Dopo il liceo si iscrive ad Architettura, facoltà in un certo senso più vicina alle ambizioni artistiche, tacendo allo stesso tempo i sensi di colpa. Se il padre sembra però del tutto sordo e cieco, o fa finta di non accorgersi, la madre si mostra più comprensiva, probabilmente perché avrebbe voluto fare altro nella vita e non vuole che la figlia commetta i medesimi errori; le paga così la frequenza di un corso estivo di recitazione a New York. Chiara sa di essere fortunata e la fortuna, come le coincidenze, sono una parte importante dell’intera storia. Dopotutto la fortuna è come un fiume in piena, come sosteneva Machiavelli, per cui possiamo far poco, ma per altra buona parte dipende dalle nostre azioni. E così le coincidenze, dove non sempre siamo solo spettatori.

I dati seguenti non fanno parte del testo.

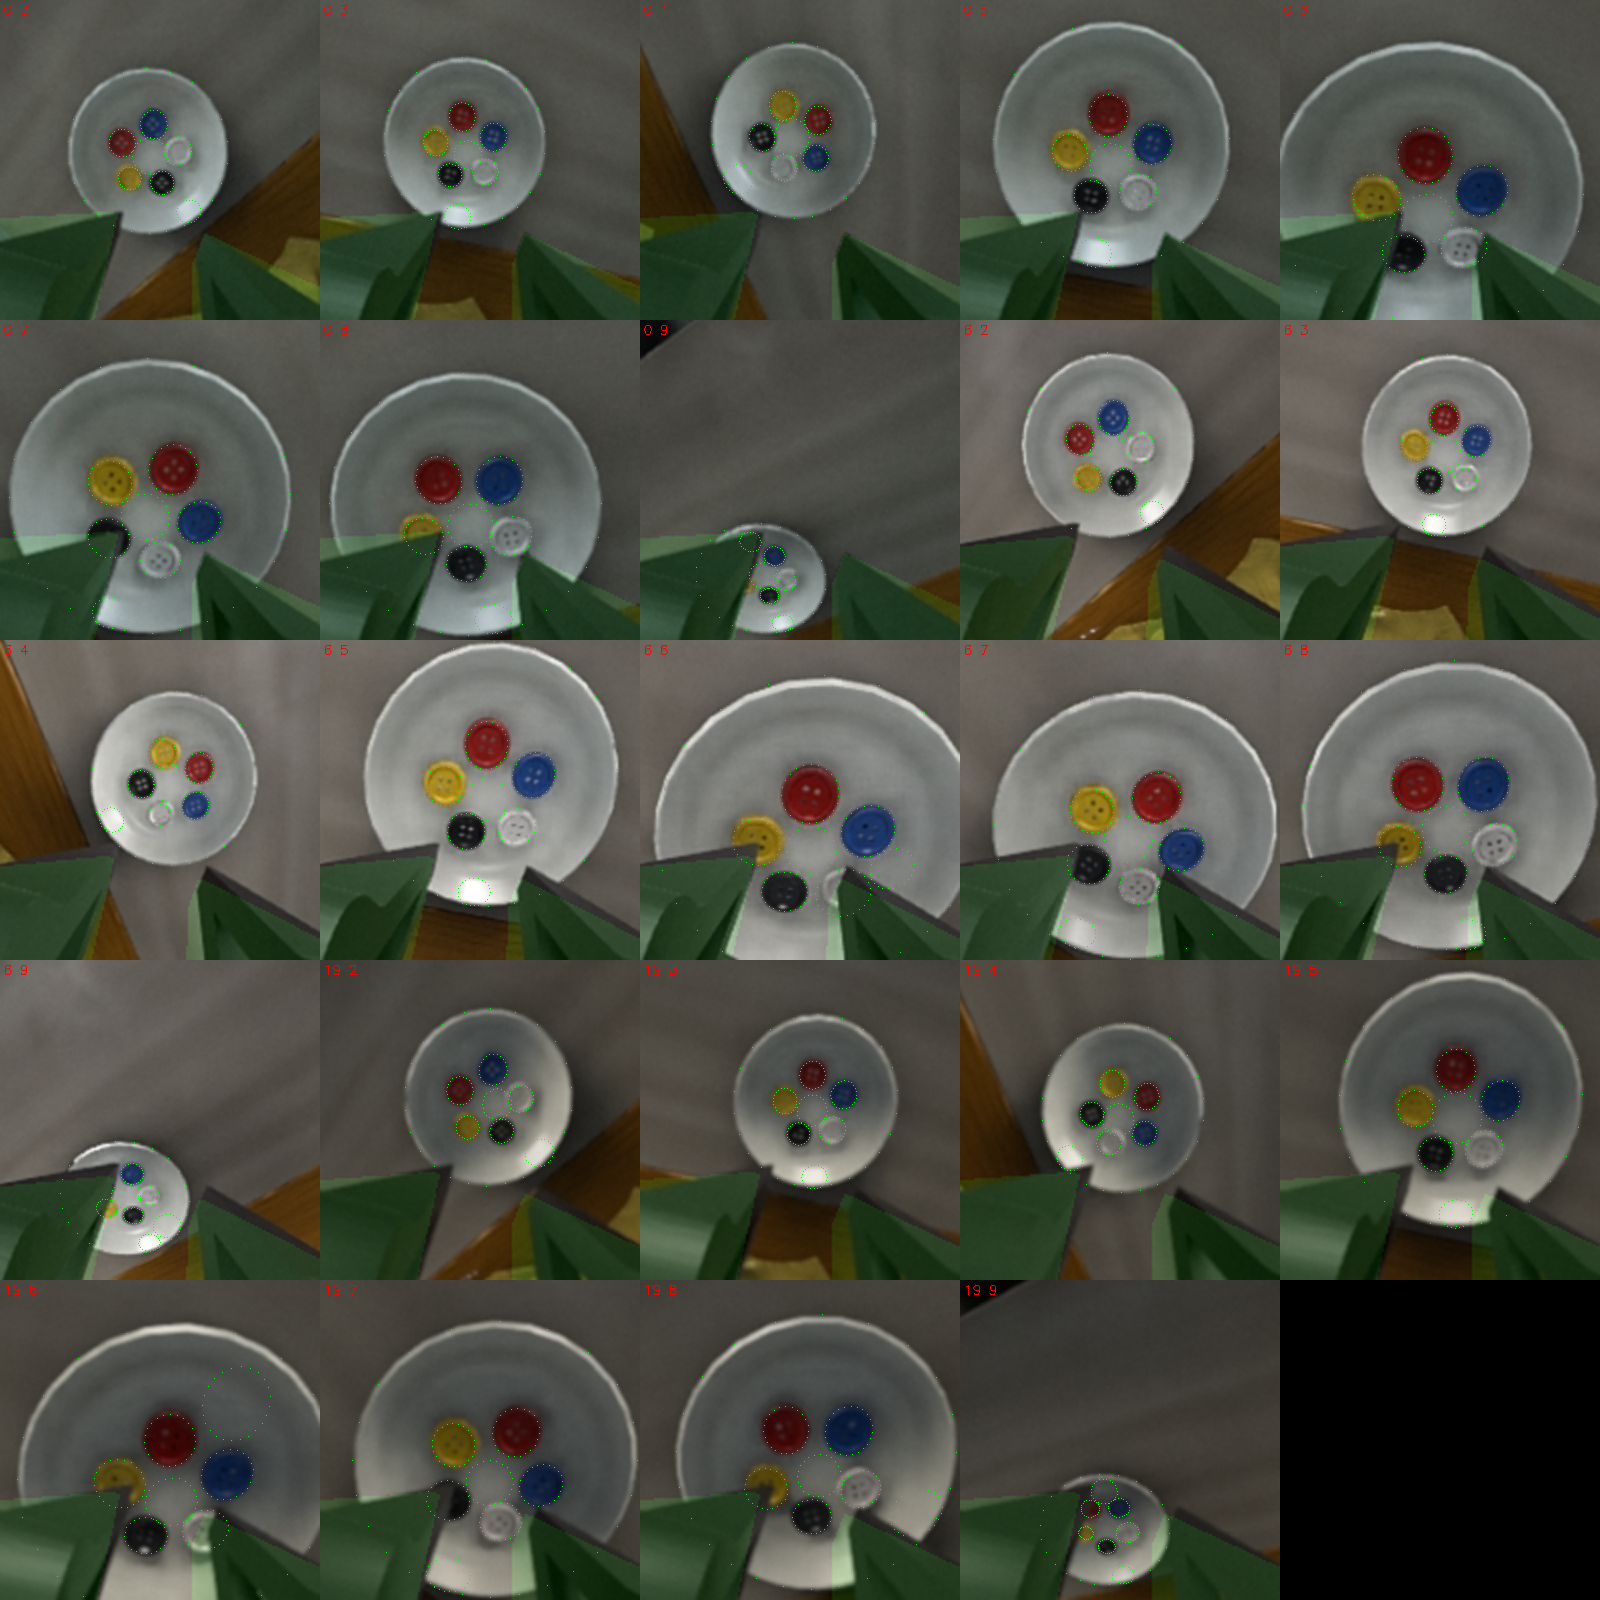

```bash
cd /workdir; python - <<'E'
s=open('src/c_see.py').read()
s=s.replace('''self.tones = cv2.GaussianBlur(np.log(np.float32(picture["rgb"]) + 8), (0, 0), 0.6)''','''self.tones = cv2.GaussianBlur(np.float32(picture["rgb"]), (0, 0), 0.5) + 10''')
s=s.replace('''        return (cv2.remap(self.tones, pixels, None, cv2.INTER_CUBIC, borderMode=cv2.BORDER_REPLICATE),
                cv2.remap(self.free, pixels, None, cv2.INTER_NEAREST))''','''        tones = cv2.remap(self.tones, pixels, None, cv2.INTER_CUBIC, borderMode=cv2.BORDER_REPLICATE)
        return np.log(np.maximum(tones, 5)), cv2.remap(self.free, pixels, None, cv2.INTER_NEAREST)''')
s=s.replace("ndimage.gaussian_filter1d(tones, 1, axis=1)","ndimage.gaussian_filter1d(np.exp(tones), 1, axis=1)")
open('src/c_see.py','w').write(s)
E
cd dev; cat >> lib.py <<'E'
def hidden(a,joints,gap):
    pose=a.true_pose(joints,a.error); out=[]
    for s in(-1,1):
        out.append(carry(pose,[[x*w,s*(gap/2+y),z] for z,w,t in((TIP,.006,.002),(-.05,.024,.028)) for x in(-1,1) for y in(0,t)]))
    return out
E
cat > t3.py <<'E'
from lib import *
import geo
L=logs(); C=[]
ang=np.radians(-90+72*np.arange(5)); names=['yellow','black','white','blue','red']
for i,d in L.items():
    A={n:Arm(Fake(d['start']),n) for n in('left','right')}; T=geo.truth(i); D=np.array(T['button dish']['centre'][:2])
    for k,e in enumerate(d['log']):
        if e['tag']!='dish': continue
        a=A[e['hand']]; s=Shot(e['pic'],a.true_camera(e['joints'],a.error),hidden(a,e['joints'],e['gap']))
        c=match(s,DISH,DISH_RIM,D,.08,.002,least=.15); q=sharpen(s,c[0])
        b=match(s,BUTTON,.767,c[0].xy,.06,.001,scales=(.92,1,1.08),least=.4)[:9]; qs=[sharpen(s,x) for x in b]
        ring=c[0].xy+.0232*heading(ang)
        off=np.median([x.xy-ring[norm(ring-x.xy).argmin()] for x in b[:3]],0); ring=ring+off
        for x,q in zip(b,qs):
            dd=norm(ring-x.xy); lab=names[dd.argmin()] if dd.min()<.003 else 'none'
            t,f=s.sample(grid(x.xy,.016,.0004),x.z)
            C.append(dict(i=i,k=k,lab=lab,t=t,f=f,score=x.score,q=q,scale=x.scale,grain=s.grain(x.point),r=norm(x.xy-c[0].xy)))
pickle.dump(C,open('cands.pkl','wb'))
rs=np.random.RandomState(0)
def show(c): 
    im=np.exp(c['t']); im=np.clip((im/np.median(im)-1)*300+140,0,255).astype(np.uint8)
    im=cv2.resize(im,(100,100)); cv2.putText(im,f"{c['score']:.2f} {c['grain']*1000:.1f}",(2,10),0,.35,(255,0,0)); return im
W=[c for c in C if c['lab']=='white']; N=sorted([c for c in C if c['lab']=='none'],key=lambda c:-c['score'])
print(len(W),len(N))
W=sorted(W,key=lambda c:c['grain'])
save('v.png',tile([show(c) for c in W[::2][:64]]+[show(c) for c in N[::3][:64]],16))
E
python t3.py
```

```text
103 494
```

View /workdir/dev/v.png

Nel prepararsi a un ruolo da interpretare, Chiara studia Tennessee Williams e se ne appassiona. Una volta tornata in Italia continua a studiare recitazione, seppure si rende conto che è necessario rendersi indipendente per realizzare i suoi progetti. L’unico lavoro che trova, permettendole di stare di fronte alle telecamere, è la testimonial prima e la presentatrice in un noto canale di televendite poi. Un mestiere che accetta come l’ennesima recita. Quando conosce qualcuno o esce a cena con un uomo si vergogna persino a rivelare la sua occupazione:
La borghesia esiste in funzione dello sguardo degli altri, in genere, di altri borghesi. E da questo confronto nasce l’agguato costante della vergogna.
Con l’analisi delle opere del grande drammaturgo americano arriva a Vali Myers. Ballerina e pittrice australiana nata nel 1930 e morta nel 2003, poco nota in Italia pur avendoci vissuto a lungo: “occhi bordati pesantemente di nero, la pelle sbiancata dal cerone, la bocca rossa e un trench oversize”. Con la scoperta di Vali Myers non solo la parte autobiografia si fonde con quella biografica, ma assume i tratti epistolari, da cui il titolo del libro:
Quando Williams ti vede danzare scalza su un tavolo, è immediatamente rapito da te e decide di dedicarti il personaggio di Carol Cutrere ne ’La discesa di Orfeo’. La tua vita è molto cambiata dai tempi di Parigi: hai una casa immersa nella natura che rispecchia la tua indole selvatica, sei un’artista che gode della stima di molte persone influenti, e soprattutto, con Foxy, hai realizzato il sogno di avere una volpe.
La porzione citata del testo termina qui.